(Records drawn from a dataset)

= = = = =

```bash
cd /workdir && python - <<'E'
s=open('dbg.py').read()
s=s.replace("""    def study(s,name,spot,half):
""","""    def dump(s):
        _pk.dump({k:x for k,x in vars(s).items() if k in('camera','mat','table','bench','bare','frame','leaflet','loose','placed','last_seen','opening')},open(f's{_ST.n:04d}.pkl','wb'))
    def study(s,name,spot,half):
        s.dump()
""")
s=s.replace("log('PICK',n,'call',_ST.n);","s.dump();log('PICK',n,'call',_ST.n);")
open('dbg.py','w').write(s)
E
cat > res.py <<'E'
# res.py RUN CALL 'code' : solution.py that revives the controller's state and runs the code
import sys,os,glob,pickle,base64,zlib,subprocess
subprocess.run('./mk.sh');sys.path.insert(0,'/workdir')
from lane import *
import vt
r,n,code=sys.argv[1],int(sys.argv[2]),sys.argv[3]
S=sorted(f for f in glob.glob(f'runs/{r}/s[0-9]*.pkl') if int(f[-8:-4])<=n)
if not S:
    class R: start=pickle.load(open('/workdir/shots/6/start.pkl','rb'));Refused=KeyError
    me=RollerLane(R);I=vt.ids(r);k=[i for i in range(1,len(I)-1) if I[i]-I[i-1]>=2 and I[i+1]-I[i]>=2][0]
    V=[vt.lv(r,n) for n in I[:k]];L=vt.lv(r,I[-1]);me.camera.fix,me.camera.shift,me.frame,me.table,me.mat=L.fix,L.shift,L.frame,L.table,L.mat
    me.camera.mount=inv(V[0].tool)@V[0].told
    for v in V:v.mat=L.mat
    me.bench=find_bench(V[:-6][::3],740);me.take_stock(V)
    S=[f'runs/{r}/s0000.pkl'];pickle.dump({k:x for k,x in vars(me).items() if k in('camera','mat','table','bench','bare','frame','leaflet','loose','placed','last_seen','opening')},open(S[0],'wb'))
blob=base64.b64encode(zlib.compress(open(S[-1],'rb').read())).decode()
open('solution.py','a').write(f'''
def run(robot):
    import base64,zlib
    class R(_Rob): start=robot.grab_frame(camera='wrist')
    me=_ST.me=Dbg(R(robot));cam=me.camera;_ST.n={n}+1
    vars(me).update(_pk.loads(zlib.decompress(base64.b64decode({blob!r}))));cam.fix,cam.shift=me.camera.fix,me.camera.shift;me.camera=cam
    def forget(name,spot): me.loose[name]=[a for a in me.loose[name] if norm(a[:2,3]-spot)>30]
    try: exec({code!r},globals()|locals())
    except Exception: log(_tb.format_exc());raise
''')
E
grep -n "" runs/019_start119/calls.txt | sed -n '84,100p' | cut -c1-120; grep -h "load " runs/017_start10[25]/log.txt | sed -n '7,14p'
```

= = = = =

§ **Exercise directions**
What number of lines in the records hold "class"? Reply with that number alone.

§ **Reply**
2